World

Deadly removal work ahead at damaged nuclear plant

05:41 am on 15 August 2013

The operator of the Fukushima nuclear plant in Japan is preparing to remove 400 tonnes of highly irradiated spent fuel from a damaged reactor building.

The Tokyo Electric Power Company says it is a dangerous operation that has never been attempted before on this scale.

More than 1300 used fuel rod assemblies need to be removed from a building that is vulnerable to collapse if another large earthquake occurs.

The rods contain radiation equivalent to 14,000 times that released by the atomic bomb on Hiroshima in 1945.

The operation will begin in November at the plant's No. 4 reactor.

A mishap could lead to a worse disaster than the March 2011 nuclear crisis at Fukushima, which was the world's most serious since Chernobyl in 1986.
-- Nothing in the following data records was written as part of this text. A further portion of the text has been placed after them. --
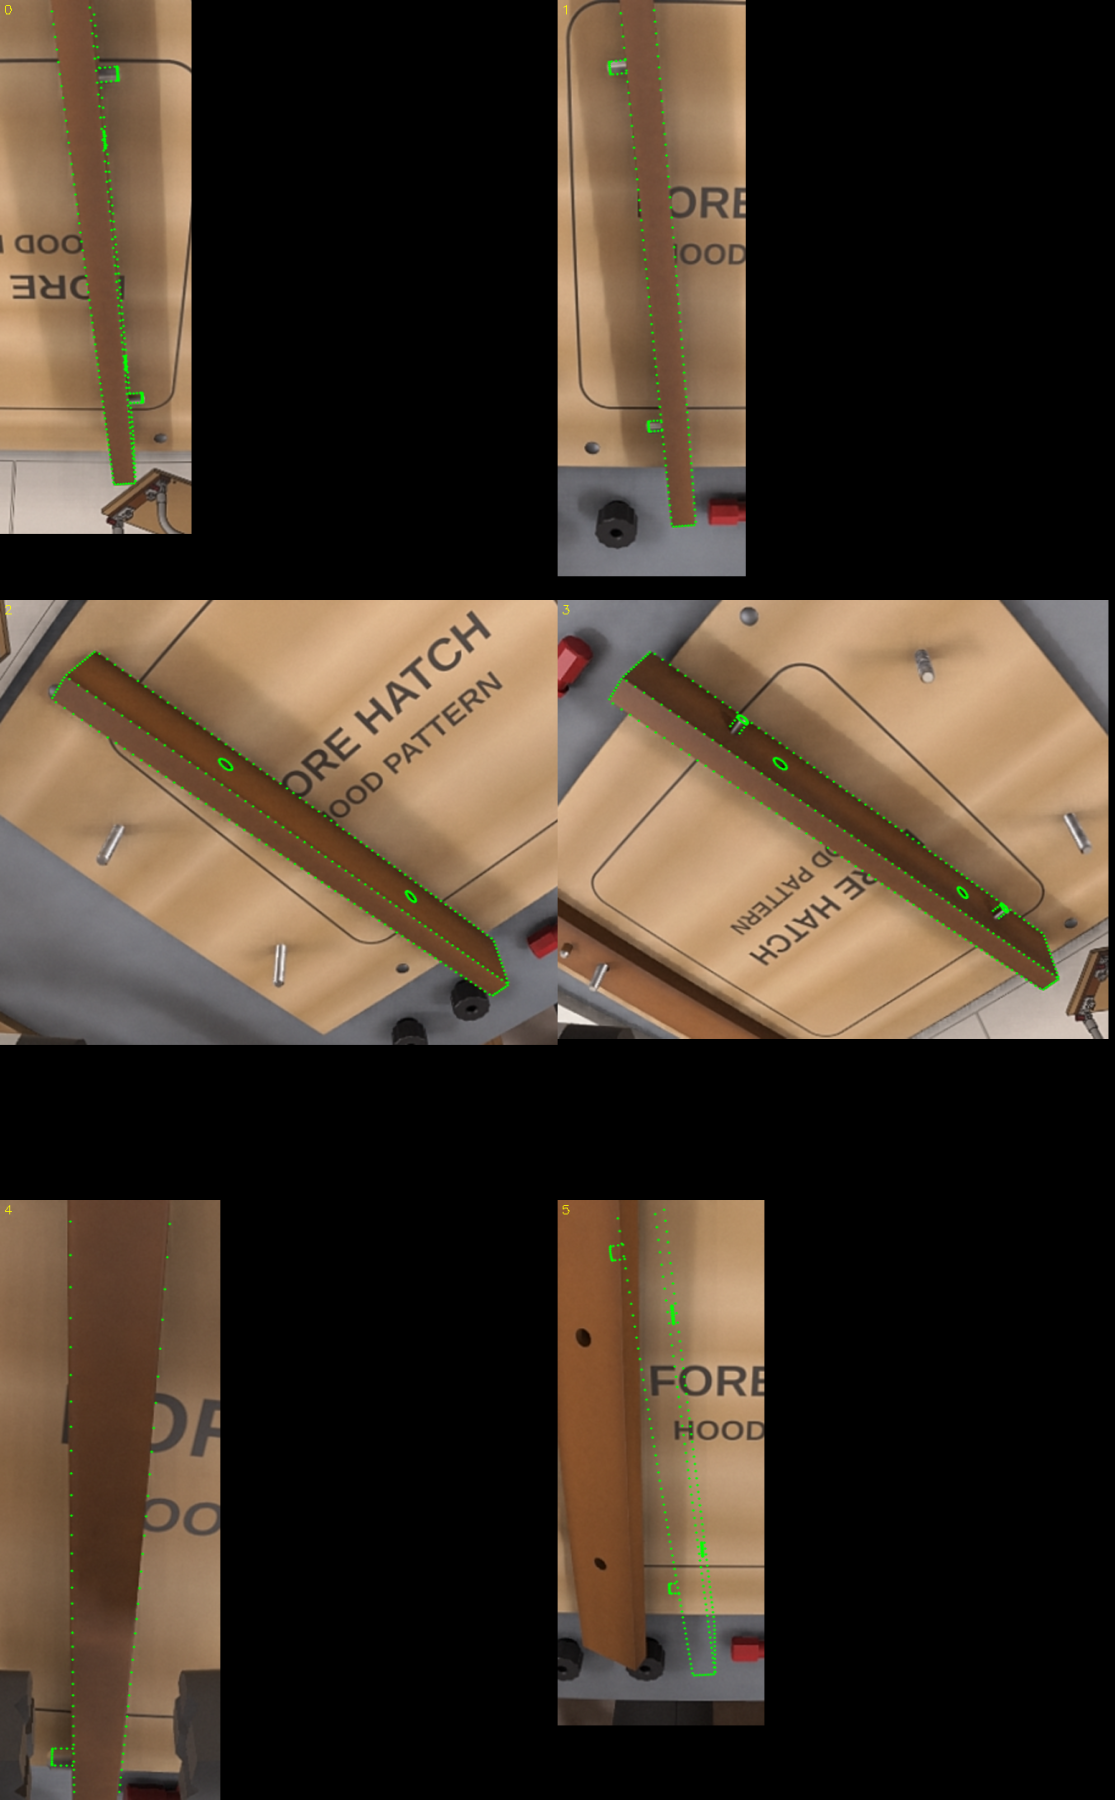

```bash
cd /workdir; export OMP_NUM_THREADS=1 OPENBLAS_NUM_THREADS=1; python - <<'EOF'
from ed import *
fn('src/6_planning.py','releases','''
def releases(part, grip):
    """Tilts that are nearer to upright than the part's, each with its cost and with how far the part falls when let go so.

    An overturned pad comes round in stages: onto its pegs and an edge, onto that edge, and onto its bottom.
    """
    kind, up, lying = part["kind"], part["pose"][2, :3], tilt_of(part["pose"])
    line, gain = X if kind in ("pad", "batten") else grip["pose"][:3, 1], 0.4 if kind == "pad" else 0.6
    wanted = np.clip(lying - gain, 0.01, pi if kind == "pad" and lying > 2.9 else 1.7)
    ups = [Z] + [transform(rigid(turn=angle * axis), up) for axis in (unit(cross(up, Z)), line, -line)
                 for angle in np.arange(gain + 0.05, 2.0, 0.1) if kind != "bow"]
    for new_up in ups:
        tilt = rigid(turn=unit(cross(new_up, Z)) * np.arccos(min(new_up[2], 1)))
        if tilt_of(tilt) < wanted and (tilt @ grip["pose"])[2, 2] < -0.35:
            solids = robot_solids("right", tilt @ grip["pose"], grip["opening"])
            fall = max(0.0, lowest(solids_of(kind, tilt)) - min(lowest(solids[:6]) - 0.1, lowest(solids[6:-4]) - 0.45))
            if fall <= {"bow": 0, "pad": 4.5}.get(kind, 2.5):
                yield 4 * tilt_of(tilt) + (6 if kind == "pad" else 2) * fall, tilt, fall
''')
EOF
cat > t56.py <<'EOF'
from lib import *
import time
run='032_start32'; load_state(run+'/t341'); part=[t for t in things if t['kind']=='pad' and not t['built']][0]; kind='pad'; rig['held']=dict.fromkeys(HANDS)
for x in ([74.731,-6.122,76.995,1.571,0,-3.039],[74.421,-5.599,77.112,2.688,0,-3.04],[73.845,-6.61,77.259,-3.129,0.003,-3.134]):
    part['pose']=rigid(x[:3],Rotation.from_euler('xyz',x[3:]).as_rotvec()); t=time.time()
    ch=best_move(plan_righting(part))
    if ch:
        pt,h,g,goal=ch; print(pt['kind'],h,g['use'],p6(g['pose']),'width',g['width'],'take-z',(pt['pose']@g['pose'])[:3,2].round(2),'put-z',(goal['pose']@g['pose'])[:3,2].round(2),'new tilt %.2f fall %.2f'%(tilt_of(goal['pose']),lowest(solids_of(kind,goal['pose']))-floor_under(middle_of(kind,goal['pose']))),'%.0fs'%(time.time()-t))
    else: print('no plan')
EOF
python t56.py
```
TEPCO has already removed two unused fuel assemblies from the pool in a test operation last year, but these rods are less dangerous than the spent bundles. Extracting spent fuel is a normal part of operations at a nuclear plant, but safely plucking them from a badly damaged reactor is unprecedented.

The company is already in a losing battle to stop radioactive water overflowing from another part of the facility.

Last week, Prime Minister Shinzo Abe ordered the government to take a more active role in controlling the overflow of radioactive water being flushed over the melted reactors in Units 1, 2 and 3 at the plant.